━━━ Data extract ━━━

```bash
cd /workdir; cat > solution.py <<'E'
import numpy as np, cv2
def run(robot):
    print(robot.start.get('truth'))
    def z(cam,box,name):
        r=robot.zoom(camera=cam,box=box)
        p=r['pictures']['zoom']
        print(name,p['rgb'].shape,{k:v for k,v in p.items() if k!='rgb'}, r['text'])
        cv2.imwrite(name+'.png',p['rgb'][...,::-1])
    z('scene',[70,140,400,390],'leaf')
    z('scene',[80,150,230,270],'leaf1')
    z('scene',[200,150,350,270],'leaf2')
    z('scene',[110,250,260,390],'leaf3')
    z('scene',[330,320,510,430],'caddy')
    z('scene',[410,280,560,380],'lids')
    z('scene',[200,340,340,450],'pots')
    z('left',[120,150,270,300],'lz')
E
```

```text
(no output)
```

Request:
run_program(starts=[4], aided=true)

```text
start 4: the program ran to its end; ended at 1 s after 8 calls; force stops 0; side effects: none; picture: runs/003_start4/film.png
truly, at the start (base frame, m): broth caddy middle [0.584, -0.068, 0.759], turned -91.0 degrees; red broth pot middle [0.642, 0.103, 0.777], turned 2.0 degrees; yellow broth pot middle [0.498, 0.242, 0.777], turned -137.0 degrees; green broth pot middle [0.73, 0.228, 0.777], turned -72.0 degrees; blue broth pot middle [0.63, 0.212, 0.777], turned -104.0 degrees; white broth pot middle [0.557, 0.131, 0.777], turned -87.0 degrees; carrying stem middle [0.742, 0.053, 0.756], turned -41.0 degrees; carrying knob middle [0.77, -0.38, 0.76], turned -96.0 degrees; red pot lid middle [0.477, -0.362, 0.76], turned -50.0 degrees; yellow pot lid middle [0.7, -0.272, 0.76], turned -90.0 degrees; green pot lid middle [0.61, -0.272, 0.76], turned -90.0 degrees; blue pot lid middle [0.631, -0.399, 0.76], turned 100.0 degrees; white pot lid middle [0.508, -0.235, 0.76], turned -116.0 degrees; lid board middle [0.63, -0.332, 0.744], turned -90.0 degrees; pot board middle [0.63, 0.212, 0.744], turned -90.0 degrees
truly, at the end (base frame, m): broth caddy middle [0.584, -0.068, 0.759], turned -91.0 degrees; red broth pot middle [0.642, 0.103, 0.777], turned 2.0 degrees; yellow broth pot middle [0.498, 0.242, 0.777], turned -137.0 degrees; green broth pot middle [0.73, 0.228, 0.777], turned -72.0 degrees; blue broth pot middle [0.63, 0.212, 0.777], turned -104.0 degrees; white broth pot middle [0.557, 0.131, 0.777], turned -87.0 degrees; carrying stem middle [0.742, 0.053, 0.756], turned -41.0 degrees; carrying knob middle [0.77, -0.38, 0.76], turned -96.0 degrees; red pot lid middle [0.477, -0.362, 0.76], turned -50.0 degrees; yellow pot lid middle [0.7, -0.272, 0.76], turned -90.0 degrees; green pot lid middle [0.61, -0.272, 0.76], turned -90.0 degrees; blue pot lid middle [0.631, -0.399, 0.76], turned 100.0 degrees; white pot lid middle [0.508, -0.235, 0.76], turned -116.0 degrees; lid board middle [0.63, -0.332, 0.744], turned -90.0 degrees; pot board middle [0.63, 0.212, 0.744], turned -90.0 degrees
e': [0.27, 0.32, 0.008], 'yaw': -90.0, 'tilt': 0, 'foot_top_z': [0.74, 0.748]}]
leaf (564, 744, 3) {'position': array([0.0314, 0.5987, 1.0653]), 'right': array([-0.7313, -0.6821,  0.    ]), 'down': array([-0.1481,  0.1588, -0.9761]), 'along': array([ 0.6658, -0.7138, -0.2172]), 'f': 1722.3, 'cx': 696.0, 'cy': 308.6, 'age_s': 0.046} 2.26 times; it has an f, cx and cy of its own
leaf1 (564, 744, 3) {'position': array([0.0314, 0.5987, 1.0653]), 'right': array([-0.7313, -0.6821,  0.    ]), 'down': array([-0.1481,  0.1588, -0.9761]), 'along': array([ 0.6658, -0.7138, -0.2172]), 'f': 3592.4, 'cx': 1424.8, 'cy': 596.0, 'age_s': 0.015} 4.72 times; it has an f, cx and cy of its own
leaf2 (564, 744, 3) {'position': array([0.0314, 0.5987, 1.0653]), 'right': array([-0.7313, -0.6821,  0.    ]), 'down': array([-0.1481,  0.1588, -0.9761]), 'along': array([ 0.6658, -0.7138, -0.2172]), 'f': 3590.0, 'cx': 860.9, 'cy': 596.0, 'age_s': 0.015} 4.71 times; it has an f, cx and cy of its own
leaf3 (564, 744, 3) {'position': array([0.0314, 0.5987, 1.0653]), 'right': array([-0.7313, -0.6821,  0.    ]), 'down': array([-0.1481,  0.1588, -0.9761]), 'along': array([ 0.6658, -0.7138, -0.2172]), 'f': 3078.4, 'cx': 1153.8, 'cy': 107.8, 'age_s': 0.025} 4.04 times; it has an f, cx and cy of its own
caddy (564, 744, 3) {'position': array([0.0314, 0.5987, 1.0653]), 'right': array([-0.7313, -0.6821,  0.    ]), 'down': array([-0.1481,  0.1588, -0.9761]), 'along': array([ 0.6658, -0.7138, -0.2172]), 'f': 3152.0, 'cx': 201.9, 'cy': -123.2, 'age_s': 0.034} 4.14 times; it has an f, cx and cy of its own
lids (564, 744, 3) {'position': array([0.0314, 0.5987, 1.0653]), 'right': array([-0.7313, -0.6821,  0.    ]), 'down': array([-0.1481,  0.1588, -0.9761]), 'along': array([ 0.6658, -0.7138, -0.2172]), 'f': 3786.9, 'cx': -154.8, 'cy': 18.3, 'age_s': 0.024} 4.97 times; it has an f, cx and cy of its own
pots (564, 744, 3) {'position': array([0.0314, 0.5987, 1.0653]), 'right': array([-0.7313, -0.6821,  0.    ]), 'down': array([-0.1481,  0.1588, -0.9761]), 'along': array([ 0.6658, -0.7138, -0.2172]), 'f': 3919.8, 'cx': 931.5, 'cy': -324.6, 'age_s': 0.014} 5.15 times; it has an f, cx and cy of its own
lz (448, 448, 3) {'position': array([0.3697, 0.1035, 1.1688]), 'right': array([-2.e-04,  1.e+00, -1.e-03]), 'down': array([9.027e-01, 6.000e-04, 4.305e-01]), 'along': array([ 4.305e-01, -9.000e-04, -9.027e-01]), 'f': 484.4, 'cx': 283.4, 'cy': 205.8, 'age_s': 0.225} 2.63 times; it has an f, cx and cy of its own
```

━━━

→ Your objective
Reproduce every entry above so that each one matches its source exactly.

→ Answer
```bash
cd /workdir; cat > solution.py <<'E'
import numpy as np, cv2
def run(robot):
    print(robot.start.get('truth'))
    def z(cam,box,name):
        r=robot.zoom(camera=cam,box=box)
        p=r['pictures']['zoom']
        print(name,p['rgb'].shape,{k:v for k,v in p.items() if k!='rgb'}, r['text'])
        cv2.imwrite(name+'.png',p['rgb'][...,::-1])
    z('scene',[70,140,400,390],'leaf')
    z('scene',[80,150,230,270],'leaf1')
    z('scene',[200,150,350,270],'leaf2')
    z('scene',[110,250,260,390],'leaf3')
    z('scene',[330,320,510,430],'caddy')
    z('scene',[410,280,560,380],'lids')
    z('scene',[200,340,340,450],'pots')
    z('left',[120,150,270,300],'lz')
E
```

```text
(no output)
```

Request:
run_program(starts=[4], aided=true)

```text
start 4: the program ran to its end; ended at 1 s after 8 calls; force stops 0; side effects: none; picture: runs/003_start4/film.png
truly, at the start (base frame, m): broth caddy middle [0.584, -0.068, 0.759], turned -91.0 degrees; red broth pot middle [0.642, 0.103, 0.777], turned 2.0 degrees; yellow broth pot middle [0.498, 0.242, 0.777], turned -137.0 degrees; green broth pot middle [0.73, 0.228, 0.777], turned -72.0 degrees; blue broth pot middle [0.63, 0.212, 0.777], turned -104.0 degrees; white broth pot middle [0.557, 0.131, 0.777], turned -87.0 degrees; carrying stem middle [0.742, 0.053, 0.756], turned -41.0 degrees; carrying knob middle [0.77, -0.38, 0.76], turned -96.0 degrees; red pot lid middle [0.477, -0.362, 0.76], turned -50.0 degrees; yellow pot lid middle [0.7, -0.272, 0.76], turned -90.0 degrees; green pot lid middle [0.61, -0.272, 0.76], turned -90.0 degrees; blue pot lid middle [0.631, -0.399, 0.76], turned 100.0 degrees; white pot lid middle [0.508, -0.235, 0.76], turned -116.0 degrees; lid board middle [0.63, -0.332, 0.744], turned -90.0 degrees; pot board middle [0.63, 0.212, 0.744], turned -90.0 degrees
truly, at the end (base frame, m): broth caddy middle [0.584, -0.068, 0.759], turned -91.0 degrees; red broth pot middle [0.642, 0.103, 0.777], turned 2.0 degrees; yellow broth pot middle [0.498, 0.242, 0.777], turned -137.0 degrees; green broth pot middle [0.73, 0.228, 0.777], turned -72.0 degrees; blue broth pot middle [0.63, 0.212, 0.777], turned -104.0 degrees; white broth pot middle [0.557, 0.131, 0.777], turned -87.0 degrees; carrying stem middle [0.742, 0.053, 0.756], turned -41.0 degrees; carrying knob middle [0.77, -0.38, 0.76], turned -96.0 degrees; red pot lid middle [0.477, -0.362, 0.76], turned -50.0 degrees; yellow pot lid middle [0.7, -0.272, 0.76], turned -90.0 degrees; green pot lid middle [0.61, -0.272, 0.76], turned -90.0 degrees; blue pot lid middle [0.631, -0.399, 0.76], turned 100.0 degrees; white pot lid middle [0.508, -0.235, 0.76], turned -116.0 degrees; lid board middle [0.63, -0.332, 0.744], turned -90.0 degrees; pot board middle [0.63, 0.212, 0.744], turned -90.0 degrees
e': [0.27, 0.32, 0.008], 'yaw': -90.0, 'tilt': 0, 'foot_top_z': [0.74, 0.748]}]
leaf (564, 744, 3) {'position': array([0.0314, 0.5987, 1.0653]), 'right': array([-0.7313, -0.6821,  0.    ]), 'down': array([-0.1481,  0.1588, -0.9761]), 'along': array([ 0.6658, -0.7138, -0.2172]), 'f': 1722.3, 'cx': 696.0, 'cy': 308.6, 'age_s': 0.046} 2.26 times; it has an f, cx and cy of its own
leaf1 (564, 744, 3) {'position': array([0.0314, 0.5987, 1.0653]), 'right': array([-0.7313, -0.6821,  0.    ]), 'down': array([-0.1481,  0.1588, -0.9761]), 'along': array([ 0.6658, -0.7138, -0.2172]), 'f': 3592.4, 'cx': 1424.8, 'cy': 596.0, 'age_s': 0.015} 4.72 times; it has an f, cx and cy of its own
leaf2 (564, 744, 3) {'position': array([0.0314, 0.5987, 1.0653]), 'right': array([-0.7313, -0.6821,  0.    ]), 'down': array([-0.1481,  0.1588, -0.9761]), 'along': array([ 0.6658, -0.7138, -0.2172]), 'f': 3590.0, 'cx': 860.9, 'cy': 596.0, 'age_s': 0.015} 4.71 times; it has an f, cx and cy of its own
leaf3 (564, 744, 3) {'position': array([0.0314, 0.5987, 1.0653]), 'right': array([-0.7313, -0.6821,  0.    ]), 'down': array([-0.1481,  0.1588, -0.9761]), 'along': array([ 0.6658, -0.7138, -0.2172]), 'f': 3078.4, 'cx': 1153.8, 'cy': 107.8, 'age_s': 0.025} 4.04 times; it has an f, cx and cy of its own
caddy (564, 744, 3) {'position': array([0.0314, 0.5987, 1.0653]), 'right': array([-0.7313, -0.6821,  0.    ]), 'down': array([-0.1481,  0.1588, -0.9761]), 'along': array([ 0.6658, -0.7138, -0.2172]), 'f': 3152.0, 'cx': 201.9, 'cy': -123.2, 'age_s': 0.034} 4.14 times; it has an f, cx and cy of its own
lids (564, 744, 3) {'position': array([0.0314, 0.5987, 1.0653]), 'right': array([-0.7313, -0.6821,  0.    ]), 'down': array([-0.1481,  0.1588, -0.9761]), 'along': array([ 0.6658, -0.7138, -0.2172]), 'f': 3786.9, 'cx': -154.8, 'cy': 18.3, 'age_s': 0.024} 4.97 times; it has an f, cx and cy of its own
pots (564, 744, 3) {'position': array([0.0314, 0.5987, 1.0653]), 'right': array([-0.7313, -0.6821,  0.    ]), 'down': array([-0.1481,  0.1588, -0.9761]), 'along': array([ 0.6658, -0.7138, -0.2172]), 'f': 3919.8, 'cx': 931.5, 'cy': -324.6, 'age_s': 0.014} 5.15 times; it has an f, cx and cy of its own
lz (448, 448, 3) {'position': array([0.3697, 0.1035, 1.1688]), 'right': array([-2.e-04,  1.e+00, -1.e-03]), 'down': array([9.027e-01, 6.000e-04, 4.305e-01]), 'along': array([ 4.305e-01, -9.000e-04, -9.027e-01]), 'f': 484.4, 'cx': 283.4, 'cy': 205.8, 'age_s': 0.225} 2.63 times; it has an f, cx and cy of its own
```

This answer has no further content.